Гирам не стал дожидаться, пока Билли переменит свое решение, и, не теряя времени, взял с него присягу. Когда эта формальность была исполнена, все трое вышли из дома и направились к хижине самым ближним путем. Только когда они вышли на берег, Кэрби вспомнил о правах, которые давала ему присяга, и повторил свой вопрос об имени нарушителя закона.
— Куда вы тащитесь, сквайр? — воскликнул он. — Я думал, что обыск придется произвести в каком-нибудь доме, а не в лесах. На этой стороне озера не живет никого, кроме Кожаного Чулка и старого Джона. Назовите мне имя молодчика, и я вас проведу на его расчистку самым коротким путем, потому что мне известна каждая сосенка вокруг Темпльтона.
— Мы идем по настоящей дороге, — сказал Гирам, указывая вперед и ускоряя шаги, точно опасаясь, что Кэрби вздумает сбежать, — этот человек — Бумпо.

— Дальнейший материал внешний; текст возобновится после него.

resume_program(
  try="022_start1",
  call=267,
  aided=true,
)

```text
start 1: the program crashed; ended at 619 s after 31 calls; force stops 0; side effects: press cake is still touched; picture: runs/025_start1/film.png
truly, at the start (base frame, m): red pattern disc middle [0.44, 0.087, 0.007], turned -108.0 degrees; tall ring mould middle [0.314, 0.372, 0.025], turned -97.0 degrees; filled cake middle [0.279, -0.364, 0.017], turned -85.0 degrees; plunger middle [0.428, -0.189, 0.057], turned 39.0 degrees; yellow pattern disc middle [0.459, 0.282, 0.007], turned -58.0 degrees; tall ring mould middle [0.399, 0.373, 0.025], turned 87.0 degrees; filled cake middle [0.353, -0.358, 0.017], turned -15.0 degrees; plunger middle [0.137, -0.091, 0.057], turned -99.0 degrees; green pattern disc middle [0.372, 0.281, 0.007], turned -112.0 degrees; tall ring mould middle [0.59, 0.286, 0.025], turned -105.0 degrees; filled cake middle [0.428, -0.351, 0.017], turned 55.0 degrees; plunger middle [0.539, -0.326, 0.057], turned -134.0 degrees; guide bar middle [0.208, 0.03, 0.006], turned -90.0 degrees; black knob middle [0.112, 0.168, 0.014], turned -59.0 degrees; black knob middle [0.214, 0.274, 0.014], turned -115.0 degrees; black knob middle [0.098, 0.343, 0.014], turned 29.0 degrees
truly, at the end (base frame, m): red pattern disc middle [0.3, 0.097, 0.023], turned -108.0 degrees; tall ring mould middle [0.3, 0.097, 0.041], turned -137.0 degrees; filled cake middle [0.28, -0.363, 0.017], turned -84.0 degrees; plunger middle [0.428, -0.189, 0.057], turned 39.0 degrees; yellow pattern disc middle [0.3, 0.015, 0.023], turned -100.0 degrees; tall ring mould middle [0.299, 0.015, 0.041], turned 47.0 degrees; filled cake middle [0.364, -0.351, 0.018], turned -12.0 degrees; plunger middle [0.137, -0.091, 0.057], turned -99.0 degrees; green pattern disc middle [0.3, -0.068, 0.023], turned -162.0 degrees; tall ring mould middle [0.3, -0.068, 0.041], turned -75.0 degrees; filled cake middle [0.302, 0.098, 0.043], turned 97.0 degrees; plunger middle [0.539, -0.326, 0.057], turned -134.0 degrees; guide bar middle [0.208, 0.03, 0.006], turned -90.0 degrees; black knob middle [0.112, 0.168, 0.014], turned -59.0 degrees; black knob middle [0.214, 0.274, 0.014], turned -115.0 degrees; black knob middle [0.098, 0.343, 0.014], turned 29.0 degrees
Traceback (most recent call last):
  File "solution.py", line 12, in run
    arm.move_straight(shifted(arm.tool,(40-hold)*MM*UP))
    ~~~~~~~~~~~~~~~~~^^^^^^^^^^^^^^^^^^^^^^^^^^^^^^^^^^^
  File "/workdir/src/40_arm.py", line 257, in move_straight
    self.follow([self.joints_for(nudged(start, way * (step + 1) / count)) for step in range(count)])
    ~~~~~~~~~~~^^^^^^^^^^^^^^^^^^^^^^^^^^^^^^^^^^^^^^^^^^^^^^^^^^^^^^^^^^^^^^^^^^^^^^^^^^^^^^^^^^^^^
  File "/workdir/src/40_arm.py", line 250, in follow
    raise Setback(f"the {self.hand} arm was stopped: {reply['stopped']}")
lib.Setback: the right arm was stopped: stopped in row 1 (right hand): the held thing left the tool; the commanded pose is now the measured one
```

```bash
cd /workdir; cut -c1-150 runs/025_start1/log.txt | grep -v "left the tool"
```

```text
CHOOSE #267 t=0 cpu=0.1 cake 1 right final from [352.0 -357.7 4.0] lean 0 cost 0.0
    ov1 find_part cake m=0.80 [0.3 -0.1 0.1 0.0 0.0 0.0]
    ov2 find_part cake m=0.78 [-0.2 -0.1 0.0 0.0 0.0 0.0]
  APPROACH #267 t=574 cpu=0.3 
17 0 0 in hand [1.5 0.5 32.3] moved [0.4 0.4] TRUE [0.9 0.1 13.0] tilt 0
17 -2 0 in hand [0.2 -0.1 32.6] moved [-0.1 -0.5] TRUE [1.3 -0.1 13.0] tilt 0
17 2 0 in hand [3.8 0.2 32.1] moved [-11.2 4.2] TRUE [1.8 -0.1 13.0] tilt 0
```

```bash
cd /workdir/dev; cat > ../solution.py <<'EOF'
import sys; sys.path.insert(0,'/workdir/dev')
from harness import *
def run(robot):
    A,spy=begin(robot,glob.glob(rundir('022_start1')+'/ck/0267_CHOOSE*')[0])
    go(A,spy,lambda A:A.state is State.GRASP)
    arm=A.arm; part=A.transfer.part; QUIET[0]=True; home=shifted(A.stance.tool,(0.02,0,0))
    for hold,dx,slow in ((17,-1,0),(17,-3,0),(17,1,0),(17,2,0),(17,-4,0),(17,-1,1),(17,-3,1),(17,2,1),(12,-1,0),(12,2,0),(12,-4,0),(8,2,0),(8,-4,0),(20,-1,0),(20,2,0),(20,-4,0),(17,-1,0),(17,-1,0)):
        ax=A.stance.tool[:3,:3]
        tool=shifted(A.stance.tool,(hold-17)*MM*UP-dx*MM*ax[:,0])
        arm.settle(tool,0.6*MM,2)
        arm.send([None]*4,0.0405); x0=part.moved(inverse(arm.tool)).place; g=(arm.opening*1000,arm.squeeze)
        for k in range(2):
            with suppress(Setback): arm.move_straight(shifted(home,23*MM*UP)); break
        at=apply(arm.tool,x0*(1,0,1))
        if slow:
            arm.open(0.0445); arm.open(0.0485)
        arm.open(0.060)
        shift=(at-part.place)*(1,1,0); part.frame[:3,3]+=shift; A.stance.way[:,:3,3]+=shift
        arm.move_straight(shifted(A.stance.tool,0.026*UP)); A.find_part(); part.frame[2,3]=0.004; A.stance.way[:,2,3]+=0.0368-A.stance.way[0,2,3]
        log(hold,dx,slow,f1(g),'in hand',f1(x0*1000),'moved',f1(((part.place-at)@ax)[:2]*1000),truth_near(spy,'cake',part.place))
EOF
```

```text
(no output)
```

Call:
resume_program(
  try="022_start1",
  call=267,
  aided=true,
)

Кэрби остановился, с удивлением уставился сначала на него, потом на Джотэма и в заключение расхохотался.
— Кто? Кожаный Чулок? Он может похвастаться своей стрельбой; по этой части, сознаюсь, мне с ним не тягаться; с тех пор, как он застрелил голубя, я пасую перед ним. Но по части кулачного боя!.. Да я бы мог взять его двумя пальцами и обвязать вокруг своей шеи, как галстук. Ведь ему семьдесят лет, и он никогда не отличался особенной силой.
— У него наружность обманчива, — заметил Гирам, — как у всех охотников; он сильнее, чем кажется; кроме того, у него — ружье.
— Причем тут ружье! — воскликнул Билли. — Неужели вы думаете, что он станет стрелять в меня? Он безобидное создание и, по-моему, имеет право стрелять оленей так же, как всякий другой в патенте. Он этим живет, и здесь свободная страна, в которой всякий может выбирать какое угодно призвание.
— Если так рассуждать, — сказал Джотзм, — то всякий имеет право стрелять оленей.